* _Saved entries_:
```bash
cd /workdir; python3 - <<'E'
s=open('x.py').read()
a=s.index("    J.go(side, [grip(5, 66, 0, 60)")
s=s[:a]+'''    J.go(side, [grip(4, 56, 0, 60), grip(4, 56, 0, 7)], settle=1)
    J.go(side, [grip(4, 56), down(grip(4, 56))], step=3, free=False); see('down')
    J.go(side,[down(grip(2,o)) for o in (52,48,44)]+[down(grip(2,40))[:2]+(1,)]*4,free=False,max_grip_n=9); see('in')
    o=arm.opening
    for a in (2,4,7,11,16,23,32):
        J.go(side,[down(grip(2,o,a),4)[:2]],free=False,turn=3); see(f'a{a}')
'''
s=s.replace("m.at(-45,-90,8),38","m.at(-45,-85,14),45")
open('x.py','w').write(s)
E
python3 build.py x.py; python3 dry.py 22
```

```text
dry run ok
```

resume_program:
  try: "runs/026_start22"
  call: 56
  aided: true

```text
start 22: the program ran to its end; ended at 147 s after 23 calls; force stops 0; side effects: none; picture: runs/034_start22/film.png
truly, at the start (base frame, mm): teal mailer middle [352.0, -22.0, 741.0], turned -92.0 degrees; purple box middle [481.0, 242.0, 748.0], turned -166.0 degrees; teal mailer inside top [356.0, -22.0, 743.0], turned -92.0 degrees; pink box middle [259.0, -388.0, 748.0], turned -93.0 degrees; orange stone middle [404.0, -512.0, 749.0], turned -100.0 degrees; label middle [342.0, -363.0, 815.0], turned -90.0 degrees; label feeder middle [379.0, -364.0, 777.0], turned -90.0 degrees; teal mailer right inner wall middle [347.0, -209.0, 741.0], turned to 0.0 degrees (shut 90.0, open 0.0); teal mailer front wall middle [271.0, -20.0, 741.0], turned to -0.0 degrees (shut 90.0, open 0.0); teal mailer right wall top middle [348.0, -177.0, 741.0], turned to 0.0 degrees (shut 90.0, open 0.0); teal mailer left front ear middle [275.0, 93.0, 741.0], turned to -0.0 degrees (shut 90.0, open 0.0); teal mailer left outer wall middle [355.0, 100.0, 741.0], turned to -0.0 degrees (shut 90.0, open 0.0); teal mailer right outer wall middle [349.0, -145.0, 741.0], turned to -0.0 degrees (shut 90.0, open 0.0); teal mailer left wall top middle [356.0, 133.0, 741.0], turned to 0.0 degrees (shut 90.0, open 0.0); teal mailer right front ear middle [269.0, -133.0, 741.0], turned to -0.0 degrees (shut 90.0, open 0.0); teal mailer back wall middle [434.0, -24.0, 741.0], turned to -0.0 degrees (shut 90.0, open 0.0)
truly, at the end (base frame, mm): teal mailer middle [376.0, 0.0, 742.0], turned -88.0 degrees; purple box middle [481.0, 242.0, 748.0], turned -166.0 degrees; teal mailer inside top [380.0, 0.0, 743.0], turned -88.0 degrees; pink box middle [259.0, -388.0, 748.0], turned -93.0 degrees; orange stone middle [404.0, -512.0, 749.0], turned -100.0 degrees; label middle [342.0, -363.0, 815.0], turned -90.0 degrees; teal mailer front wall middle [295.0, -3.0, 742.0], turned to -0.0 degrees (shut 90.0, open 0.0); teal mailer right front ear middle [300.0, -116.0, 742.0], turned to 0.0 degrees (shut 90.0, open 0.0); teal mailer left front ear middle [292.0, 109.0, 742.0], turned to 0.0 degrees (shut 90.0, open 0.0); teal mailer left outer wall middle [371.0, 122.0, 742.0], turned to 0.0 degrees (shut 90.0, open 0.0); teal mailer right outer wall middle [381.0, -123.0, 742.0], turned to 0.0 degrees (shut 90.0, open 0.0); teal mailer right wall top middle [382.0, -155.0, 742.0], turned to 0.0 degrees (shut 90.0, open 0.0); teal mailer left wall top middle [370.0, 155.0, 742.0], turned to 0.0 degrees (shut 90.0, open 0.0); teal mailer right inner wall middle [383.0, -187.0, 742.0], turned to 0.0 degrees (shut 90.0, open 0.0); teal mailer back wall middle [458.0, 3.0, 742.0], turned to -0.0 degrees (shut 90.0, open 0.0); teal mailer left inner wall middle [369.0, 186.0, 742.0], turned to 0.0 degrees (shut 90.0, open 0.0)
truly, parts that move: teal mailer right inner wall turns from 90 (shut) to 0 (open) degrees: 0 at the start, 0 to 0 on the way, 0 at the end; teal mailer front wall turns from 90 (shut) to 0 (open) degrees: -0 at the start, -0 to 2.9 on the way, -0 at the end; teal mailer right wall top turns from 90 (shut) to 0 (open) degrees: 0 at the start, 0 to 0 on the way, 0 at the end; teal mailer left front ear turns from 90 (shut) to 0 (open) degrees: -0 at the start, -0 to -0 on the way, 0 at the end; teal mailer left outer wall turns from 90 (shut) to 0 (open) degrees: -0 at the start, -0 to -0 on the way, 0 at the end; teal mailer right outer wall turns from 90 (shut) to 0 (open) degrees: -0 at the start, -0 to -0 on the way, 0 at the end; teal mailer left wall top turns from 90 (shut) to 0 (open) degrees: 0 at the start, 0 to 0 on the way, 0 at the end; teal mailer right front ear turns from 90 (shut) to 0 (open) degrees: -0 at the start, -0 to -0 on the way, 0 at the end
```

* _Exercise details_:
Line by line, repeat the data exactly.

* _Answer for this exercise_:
```bash
cd /workdir; python3 - <<'E'
s=open('x.py').read()
a=s.index("    J.go(side, [grip(5, 66, 0, 60)")
s=s[:a]+'''    J.go(side, [grip(4, 56, 0, 60), grip(4, 56, 0, 7)], settle=1)
    J.go(side, [grip(4, 56), down(grip(4, 56))], step=3, free=False); see('down')
    J.go(side,[down(grip(2,o)) for o in (52,48,44)]+[down(grip(2,40))[:2]+(1,)]*4,free=False,max_grip_n=9); see('in')
    o=arm.opening
    for a in (2,4,7,11,16,23,32):
        J.go(side,[down(grip(2,o,a),4)[:2]],free=False,turn=3); see(f'a{a}')
'''
s=s.replace("m.at(-45,-90,8),38","m.at(-45,-85,14),45")
open('x.py','w').write(s)
E
python3 build.py x.py; python3 dry.py 22
```

```text
dry run ok
```

resume_program:
  try: "runs/026_start22"
  call: 56
  aided: true

```text
start 22: the program ran to its end; ended at 147 s after 23 calls; force stops 0; side effects: none; picture: runs/034_start22/film.png
truly, at the start (base frame, mm): teal mailer middle [352.0, -22.0, 741.0], turned -92.0 degrees; purple box middle [481.0, 242.0, 748.0], turned -166.0 degrees; teal mailer inside top [356.0, -22.0, 743.0], turned -92.0 degrees; pink box middle [259.0, -388.0, 748.0], turned -93.0 degrees; orange stone middle [404.0, -512.0, 749.0], turned -100.0 degrees; label middle [342.0, -363.0, 815.0], turned -90.0 degrees; label feeder middle [379.0, -364.0, 777.0], turned -90.0 degrees; teal mailer right inner wall middle [347.0, -209.0, 741.0], turned to 0.0 degrees (shut 90.0, open 0.0); teal mailer front wall middle [271.0, -20.0, 741.0], turned to -0.0 degrees (shut 90.0, open 0.0); teal mailer right wall top middle [348.0, -177.0, 741.0], turned to 0.0 degrees (shut 90.0, open 0.0); teal mailer left front ear middle [275.0, 93.0, 741.0], turned to -0.0 degrees (shut 90.0, open 0.0); teal mailer left outer wall middle [355.0, 100.0, 741.0], turned to -0.0 degrees (shut 90.0, open 0.0); teal mailer right outer wall middle [349.0, -145.0, 741.0], turned to -0.0 degrees (shut 90.0, open 0.0); teal mailer left wall top middle [356.0, 133.0, 741.0], turned to 0.0 degrees (shut 90.0, open 0.0); teal mailer right front ear middle [269.0, -133.0, 741.0], turned to -0.0 degrees (shut 90.0, open 0.0); teal mailer back wall middle [434.0, -24.0, 741.0], turned to -0.0 degrees (shut 90.0, open 0.0)
truly, at the end (base frame, mm): teal mailer middle [376.0, 0.0, 742.0], turned -88.0 degrees; purple box middle [481.0, 242.0, 748.0], turned -166.0 degrees; teal mailer inside top [380.0, 0.0, 743.0], turned -88.0 degrees; pink box middle [259.0, -388.0, 748.0], turned -93.0 degrees; orange stone middle [404.0, -512.0, 749.0], turned -100.0 degrees; label middle [342.0, -363.0, 815.0], turned -90.0 degrees; teal mailer front wall middle [295.0, -3.0, 742.0], turned to -0.0 degrees (shut 90.0, open 0.0); teal mailer right front ear middle [300.0, -116.0, 742.0], turned to 0.0 degrees (shut 90.0, open 0.0); teal mailer left front ear middle [292.0, 109.0, 742.0], turned to 0.0 degrees (shut 90.0, open 0.0); teal mailer left outer wall middle [371.0, 122.0, 742.0], turned to 0.0 degrees (shut 90.0, open 0.0); teal mailer right outer wall middle [381.0, -123.0, 742.0], turned to 0.0 degrees (shut 90.0, open 0.0); teal mailer right wall top middle [382.0, -155.0, 742.0], turned to 0.0 degrees (shut 90.0, open 0.0); teal mailer left wall top middle [370.0, 155.0, 742.0], turned to 0.0 degrees (shut 90.0, open 0.0); teal mailer right inner wall middle [383.0, -187.0, 742.0], turned to 0.0 degrees (shut 90.0, open 0.0); teal mailer back wall middle [458.0, 3.0, 742.0], turned to -0.0 degrees (shut 90.0, open 0.0); teal mailer left inner wall middle [369.0, 186.0, 742.0], turned to 0.0 degrees (shut 90.0, open 0.0)
truly, parts that move: teal mailer right inner wall turns from 90 (shut) to 0 (open) degrees: 0 at the start, 0 to 0 on the way, 0 at the end; teal mailer front wall turns from 90 (shut) to 0 (open) degrees: -0 at the start, -0 to 2.9 on the way, -0 at the end; teal mailer right wall top turns from 90 (shut) to 0 (open) degrees: 0 at the start, 0 to 0 on the way, 0 at the end; teal mailer left front ear turns from 90 (shut) to 0 (open) degrees: -0 at the start, -0 to -0 on the way, 0 at the end; teal mailer left outer wall turns from 90 (shut) to 0 (open) degrees: -0 at the start, -0 to -0 on the way, 0 at the end; teal mailer right outer wall turns from 90 (shut) to 0 (open) degrees: -0 at the start, -0 to -0 on the way, 0 at the end; teal mailer left wall top turns from 90 (shut) to 0 (open) degrees: 0 at the start, 0 to 0 on the way, 0 at the end; teal mailer right front ear turns from 90 (shut) to 0 (open) degrees: -0 at the start, -0 to -0 on the way, 0 at the end
```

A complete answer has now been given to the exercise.